Das Mobiltelefon. Gesellschaftsfähig seit Mitte der Neunziger. Und seitdem auf nicht enden wollendem Siegeszug zum Gebrauchsgegenstand Nummer 1. Und so hat spätestens mit dem Ausklang des 20. Jahrhunderts die Liebe eine weitere Mitteilungsmöglichkeit erhalten. Die bahnbrechend neue Ausdrucksform der Gefühle trug drei wenig emotionsgeladene Buchstaben: SMS. Short Message Service, Kurznachricht, Textmitteilung. So nannten wir es. Damals. Und so nennt es heute kaum einer mehr. Weil nur noch wenige der hochfrequent tippenden Handynachrichten-Schreiber wirklich eine „klassische“ SMS absetzen. Die, die es dennoch tun, haben entweder eine Flatrate. Oder die Landung nach dem SMS-Höhenflug verpasst. Denn: wer heute in kurzer Nachricht Info oder Emo loswerden will, tut dies doch per imessage, whatsapp oder wie sie alle heißen. Die so gut wie kostenlosen Nachrichten-Verschick-Dienste. Oder?

Wo war ich? Nun, die Geburtsstunde der SMS. Die kurze kostenpflichtige Botschaft, einst auf (Gott, erinnert sich noch jemand?) 160 Zeichen begrenzt – eröffnete mobilfunkenden Liebenden, eine schillernde neue Welt der Verbindung: Eine des Sehnens und Verzehrens mit wenngleich teurer Standleitung quasi. Dass frisch Verliebte im Rausch des herrlichsten Hormon-Cocktails nicht ganz dicht sind, wurde erweitert um die Komponente, dass es bei denen wohl auch noch piepte. Und zwar dauernd. Pieppiep:

„Du fehlst mir wie Kartoffelbrei.“

Pieppiep:

„Du bist nicht hier. Deswegen ist hier doof.“

Pieppiep:

„Ohne dich bin ich nur halb.“

Ja. Halb. Vor allen Dingen nur halbaufmerksam im Straßenverkehr bei gleichzeitiger, unerlaubter Benutzung des Handies. (Aber das ist eine andere Geschichte. Eine, die Sie bereits kennen.)

Was für ein Gebimmel in Herz und Gehörgang. Dabei war das Erscheinungsbild seinerzeit – dunkelgraue Roboterschrift auf oliv-hellgrauem Hintergrund – das exakte Gegenteil säuselnd-rosiger Liebesbotschaft mit persönlicher Note.
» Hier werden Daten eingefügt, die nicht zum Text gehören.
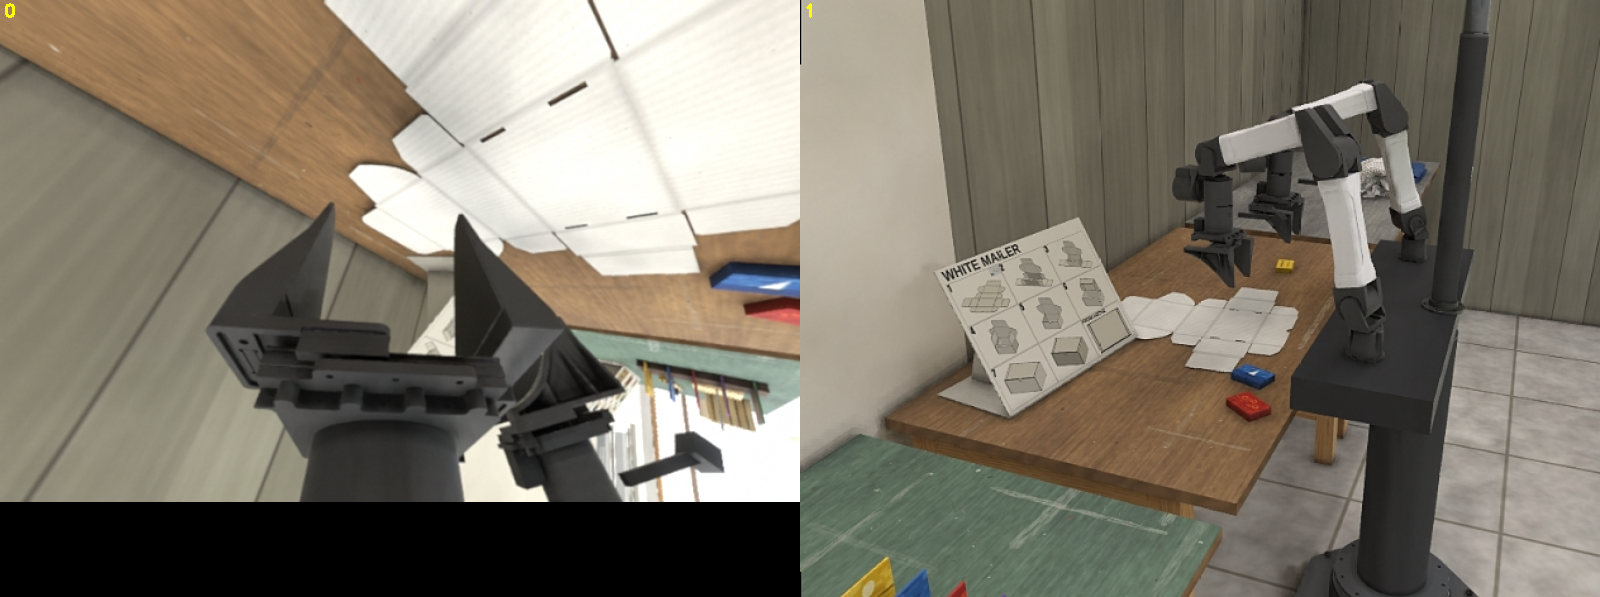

Dennoch sehe ich mich in meiner Erinnerung oft meinen hässlichen Handyknochen an die Brust heben, weil er eine Nachricht geschrieben hatte. Eine mit – Dirty Dancing lässt grüßen – „Gogong“. Hach hach.

Tatsächlich aber trug ein sehr mühevoll, ähm, „gemaltes“ SMS-Bild aus Satzzeichen, Sternchen und Buchstaben, das ich zu Beginn einer mehrjährigen Umwerbungsphase erhielt, nicht unerheblich zu einem weiteren Romantiksteinchen im Liebesbrett bei. Vom Brett zum Bett dauerte es zwar Jahre. Aber: es hat geklappt. Der Erfolg gab ihm recht. Und mir erst einiges später die Erkenntnis, dass der ganze SMS-Bilder-Krams unter Baggernden gehandelt und weitergegeben wurde, wie der neue heiße Scheiss in Berliner Szene-Clubs. Also: nix selbst gemacht. Copy & Paste – das war der Trick. Damals schon. Machte nix. Der gute Zweck heiligt seit je her fast alle Mittel. Und in der Causa Liebe ist jedes Mittel recht. Gut so, nicht?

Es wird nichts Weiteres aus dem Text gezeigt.